Трумэн знал, что в лице британского премьер-министра имеет надежного и многоопытного союзника. Однако привычка Черчилля произносить длинные речи по любому вопросу выводила Трумэна из себя. Кроме того, он боялся, как бы очередная непредвиденная инициатива Черчилля не застала его врасплох.

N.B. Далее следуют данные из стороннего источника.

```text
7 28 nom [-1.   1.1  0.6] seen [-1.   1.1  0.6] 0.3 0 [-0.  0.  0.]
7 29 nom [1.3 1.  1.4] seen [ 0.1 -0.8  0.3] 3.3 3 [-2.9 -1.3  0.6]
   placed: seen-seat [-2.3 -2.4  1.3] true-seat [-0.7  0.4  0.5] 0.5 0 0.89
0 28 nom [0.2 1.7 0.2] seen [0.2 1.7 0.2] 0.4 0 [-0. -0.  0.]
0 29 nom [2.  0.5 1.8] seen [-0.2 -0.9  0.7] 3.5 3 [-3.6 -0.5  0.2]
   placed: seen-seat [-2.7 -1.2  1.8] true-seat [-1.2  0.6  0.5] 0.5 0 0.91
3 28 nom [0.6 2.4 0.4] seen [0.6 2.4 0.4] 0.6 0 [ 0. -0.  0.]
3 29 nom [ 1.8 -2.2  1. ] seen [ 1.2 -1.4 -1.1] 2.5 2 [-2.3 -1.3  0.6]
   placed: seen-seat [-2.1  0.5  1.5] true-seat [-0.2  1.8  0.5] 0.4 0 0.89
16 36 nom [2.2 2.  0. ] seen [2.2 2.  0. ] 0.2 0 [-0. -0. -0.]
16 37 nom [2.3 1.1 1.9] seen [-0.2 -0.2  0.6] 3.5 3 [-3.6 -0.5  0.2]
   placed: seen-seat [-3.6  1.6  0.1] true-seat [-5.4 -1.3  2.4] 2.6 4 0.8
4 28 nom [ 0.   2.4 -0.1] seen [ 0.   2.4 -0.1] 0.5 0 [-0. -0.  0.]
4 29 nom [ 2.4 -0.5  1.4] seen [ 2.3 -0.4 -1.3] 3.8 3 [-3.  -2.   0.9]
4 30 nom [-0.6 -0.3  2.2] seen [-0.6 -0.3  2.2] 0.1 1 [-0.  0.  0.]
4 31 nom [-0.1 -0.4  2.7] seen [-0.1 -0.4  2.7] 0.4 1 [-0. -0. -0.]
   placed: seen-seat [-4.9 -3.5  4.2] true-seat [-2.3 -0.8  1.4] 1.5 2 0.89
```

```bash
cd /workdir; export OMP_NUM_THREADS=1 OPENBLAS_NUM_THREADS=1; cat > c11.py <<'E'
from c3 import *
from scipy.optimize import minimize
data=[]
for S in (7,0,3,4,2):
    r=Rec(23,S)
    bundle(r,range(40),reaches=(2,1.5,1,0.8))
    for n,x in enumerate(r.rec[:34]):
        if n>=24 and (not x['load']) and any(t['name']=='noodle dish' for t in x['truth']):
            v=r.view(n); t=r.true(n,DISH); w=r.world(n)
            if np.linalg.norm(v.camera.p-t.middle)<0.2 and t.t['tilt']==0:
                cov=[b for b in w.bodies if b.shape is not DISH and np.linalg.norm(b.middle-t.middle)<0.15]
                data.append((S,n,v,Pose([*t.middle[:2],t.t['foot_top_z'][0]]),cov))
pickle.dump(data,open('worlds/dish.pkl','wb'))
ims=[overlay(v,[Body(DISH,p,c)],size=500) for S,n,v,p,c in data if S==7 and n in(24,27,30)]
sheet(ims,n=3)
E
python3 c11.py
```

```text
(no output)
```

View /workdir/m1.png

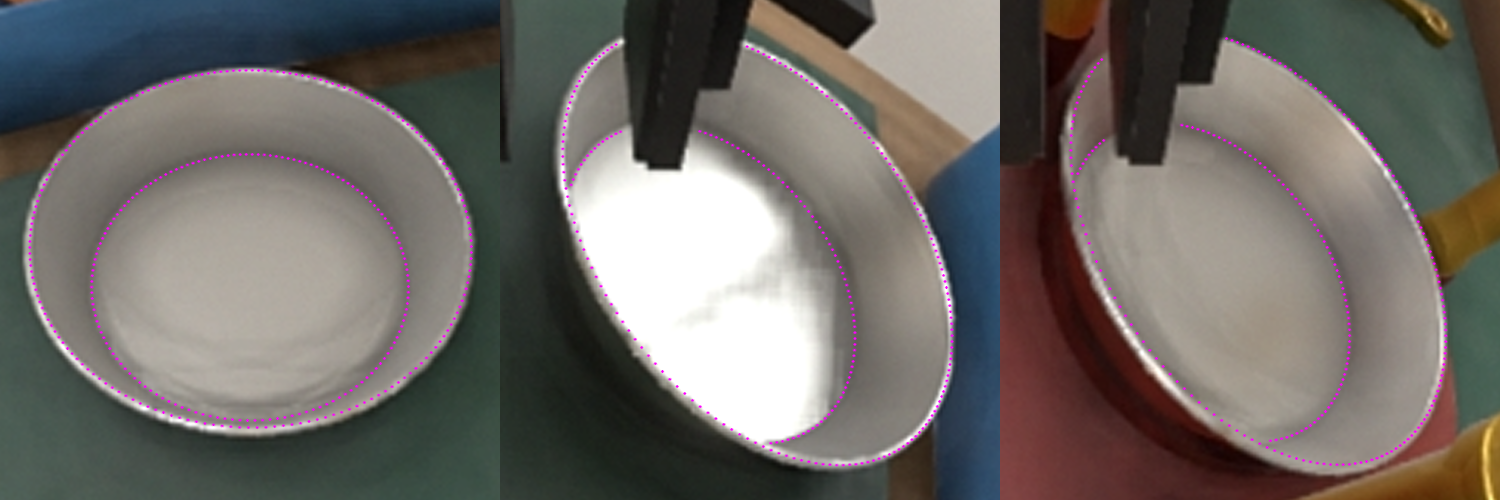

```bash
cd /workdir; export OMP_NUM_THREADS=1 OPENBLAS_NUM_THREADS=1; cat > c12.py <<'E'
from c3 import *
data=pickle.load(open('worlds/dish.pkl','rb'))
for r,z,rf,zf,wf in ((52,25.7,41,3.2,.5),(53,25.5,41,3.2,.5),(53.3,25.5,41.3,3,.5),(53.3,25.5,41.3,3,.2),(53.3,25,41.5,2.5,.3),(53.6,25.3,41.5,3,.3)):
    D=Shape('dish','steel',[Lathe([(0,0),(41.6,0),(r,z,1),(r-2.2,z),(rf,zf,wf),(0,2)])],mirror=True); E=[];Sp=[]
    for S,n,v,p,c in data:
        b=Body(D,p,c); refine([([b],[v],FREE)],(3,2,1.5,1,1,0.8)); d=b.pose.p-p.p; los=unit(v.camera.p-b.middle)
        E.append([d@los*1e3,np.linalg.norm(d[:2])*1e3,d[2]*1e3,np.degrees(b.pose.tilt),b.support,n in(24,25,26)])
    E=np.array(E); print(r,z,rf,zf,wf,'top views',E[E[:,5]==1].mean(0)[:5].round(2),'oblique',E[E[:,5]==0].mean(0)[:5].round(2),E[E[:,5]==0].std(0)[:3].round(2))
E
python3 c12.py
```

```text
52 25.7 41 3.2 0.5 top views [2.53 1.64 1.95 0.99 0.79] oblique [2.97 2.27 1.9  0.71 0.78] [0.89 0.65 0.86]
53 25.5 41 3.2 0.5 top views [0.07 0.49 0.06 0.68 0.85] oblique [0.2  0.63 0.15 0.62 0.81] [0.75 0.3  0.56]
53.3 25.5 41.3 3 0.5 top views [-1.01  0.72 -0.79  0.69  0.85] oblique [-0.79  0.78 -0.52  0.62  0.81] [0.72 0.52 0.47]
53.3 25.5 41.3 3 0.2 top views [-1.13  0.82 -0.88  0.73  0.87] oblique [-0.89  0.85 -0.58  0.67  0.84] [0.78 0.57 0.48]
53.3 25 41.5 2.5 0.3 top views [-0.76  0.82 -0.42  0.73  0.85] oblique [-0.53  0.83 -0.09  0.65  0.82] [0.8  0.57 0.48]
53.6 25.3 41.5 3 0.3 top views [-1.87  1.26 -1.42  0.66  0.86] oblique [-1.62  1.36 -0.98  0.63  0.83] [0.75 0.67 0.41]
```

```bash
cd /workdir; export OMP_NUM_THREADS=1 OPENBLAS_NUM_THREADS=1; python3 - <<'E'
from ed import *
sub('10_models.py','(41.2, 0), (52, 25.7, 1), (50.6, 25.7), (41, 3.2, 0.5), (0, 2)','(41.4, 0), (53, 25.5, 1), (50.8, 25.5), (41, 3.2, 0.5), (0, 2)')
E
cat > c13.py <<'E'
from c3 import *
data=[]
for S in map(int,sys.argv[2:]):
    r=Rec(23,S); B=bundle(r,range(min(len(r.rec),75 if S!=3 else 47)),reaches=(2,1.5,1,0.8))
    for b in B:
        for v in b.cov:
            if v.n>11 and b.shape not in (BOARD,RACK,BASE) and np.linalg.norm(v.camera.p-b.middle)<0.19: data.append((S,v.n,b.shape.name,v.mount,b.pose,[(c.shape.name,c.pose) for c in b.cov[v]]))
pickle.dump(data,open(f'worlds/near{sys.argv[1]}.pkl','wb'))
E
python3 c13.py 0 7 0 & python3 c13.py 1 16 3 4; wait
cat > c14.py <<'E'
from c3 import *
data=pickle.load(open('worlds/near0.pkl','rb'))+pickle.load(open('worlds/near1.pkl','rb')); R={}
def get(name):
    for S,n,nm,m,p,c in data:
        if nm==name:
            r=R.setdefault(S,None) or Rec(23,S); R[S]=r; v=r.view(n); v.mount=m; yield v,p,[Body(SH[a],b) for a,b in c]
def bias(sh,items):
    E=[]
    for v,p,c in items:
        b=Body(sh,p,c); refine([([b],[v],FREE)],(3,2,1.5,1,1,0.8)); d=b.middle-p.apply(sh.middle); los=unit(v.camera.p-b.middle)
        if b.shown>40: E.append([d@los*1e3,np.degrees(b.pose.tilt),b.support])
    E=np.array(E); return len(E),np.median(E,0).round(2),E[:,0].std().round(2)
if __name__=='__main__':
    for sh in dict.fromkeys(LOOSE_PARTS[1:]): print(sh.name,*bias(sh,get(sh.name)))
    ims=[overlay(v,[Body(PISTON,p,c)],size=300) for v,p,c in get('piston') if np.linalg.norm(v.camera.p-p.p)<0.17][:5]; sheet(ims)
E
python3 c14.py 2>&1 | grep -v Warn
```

– Наши министры, – продолжал Черчилль, – встречаются каждое утро и подготавливают обширную программу для вечерних пленарных заседаний. Это длительная, кропотливая работа. Сегодня, например, они закончили ее только к двум часам дня. Не знаю, как у вас, мистер президент, или у вас, генералиссимус, – вежливые поклоны в сторону Трумэна и Сталина, – но лично у меня остается очень мало времени, чтобы составить свое мнение о подготовленных министрами документах. Поэтому я предлагаю… – Черчилль сделал паузу, как бы испытывая терпение присутствующих, – начинать наши заседания не в четыре часа, как было условлено, а в пять.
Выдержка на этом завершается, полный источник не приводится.